Die Bank of America legte nach der Veröffentlichung von über den Erwartungen liegenden Ergebnissen um 1,4 % zu, während Wells Fargo um 0,3 % nachgab.

Der Finanzsektor des S&P 500 legte um 0,3 % zu, während neun der elf Sektoren des Index Kursgewinne verzeichneten.

Die Anleger beobachten die Unternehmensgewinne genau, um frühzeitig Anzeichen für die Stärke der US-Wirtschaft zu erkennen, und zwar in einer möglicherweise entscheidenden Berichtssaison, die den Aufwärtstrend fortsetzen könnte, der den S&P 500 seit Jahresbeginn um rund 10 % steigen ließ.

Um 9:52 Uhr ET lag der Dow Jones Industrial Average 76,77 Punkte oder 0,16 % höher bei 52.580,94 Punkten. Der S&P 500 gewann 23,46 Punkte oder 0,32 % auf 7.539,07 Punkte, während der Nasdaq Composite um 155,24 Punkte oder 0,60 % auf 26.028,42 Punkte zulegte.

Der Nasdaq konnte einen Teil des am Montag verzeichneten Rückgangs von 1,6 % wieder wettmachen, während sich die Halbleiteraktien nach den starken Verlusten der vorangegangenen Sitzung stabilisierten. Der Philadelphia Semiconductor Index (SOX) stieg um 3,1 %.

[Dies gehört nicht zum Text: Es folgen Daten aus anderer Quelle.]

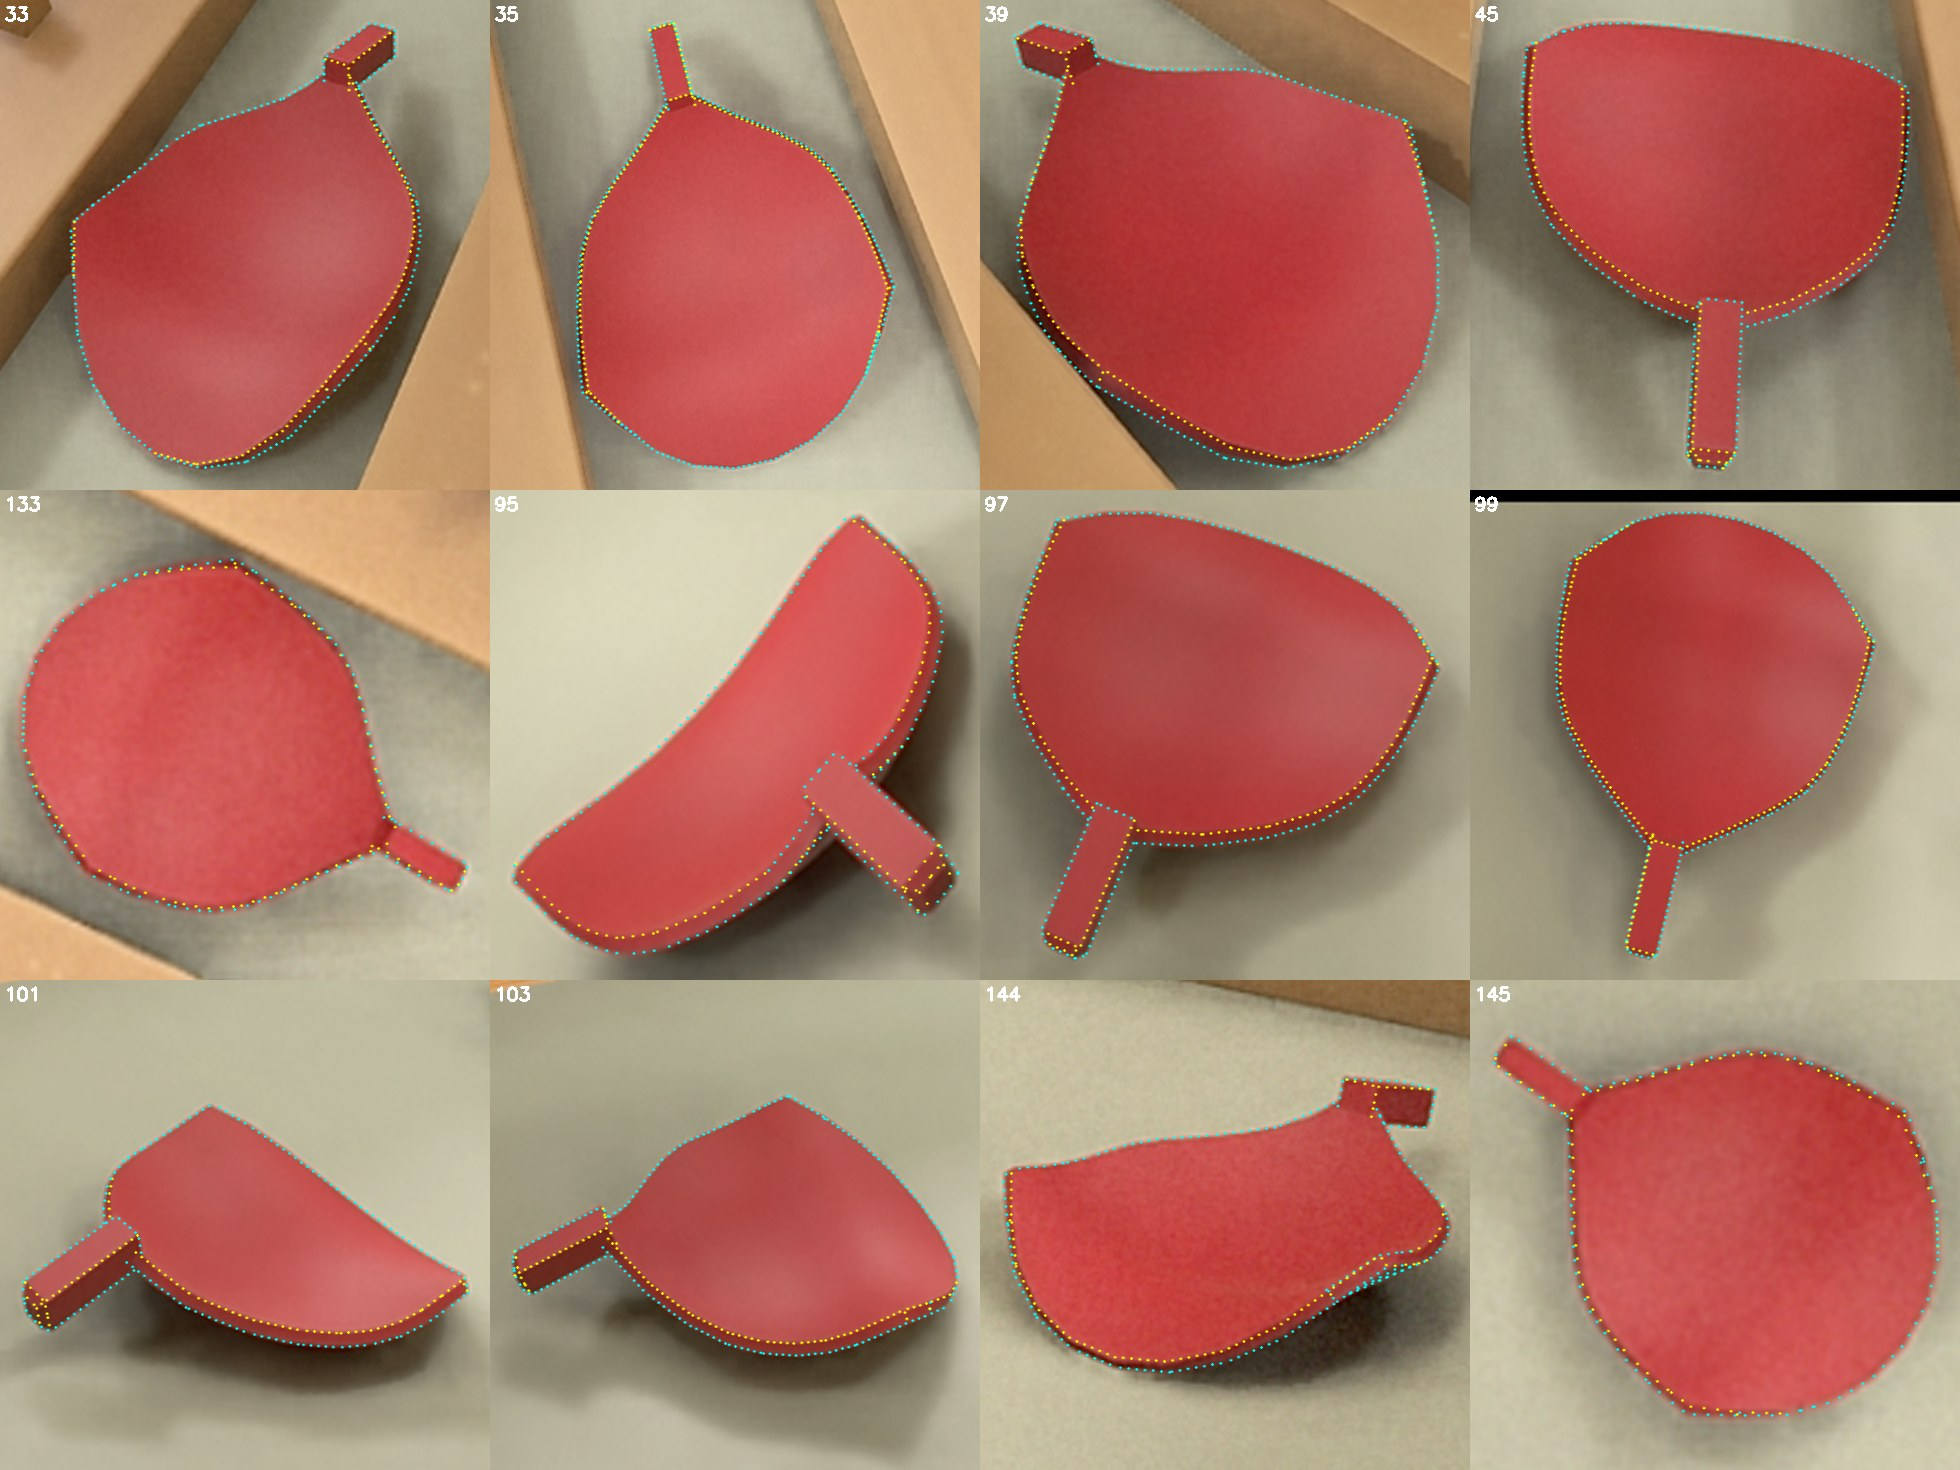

Die geopolitischen Spannungen blieben nach den gegenseitigen Angriffen der USA und des Irans im Golf weiterhin fest im Fokus der Anleger und trieben die Ölpreise auf den höchsten Stand seit vier Wochen.

Die Marktbreite war positiv, wobei die steigenden Aktien die fallenden Aktien an der New Yorker Börse im Verhältnis 2,31 zu 1 und an der Nasdaq im Verhältnis 1,61 zu 1 übertrafen.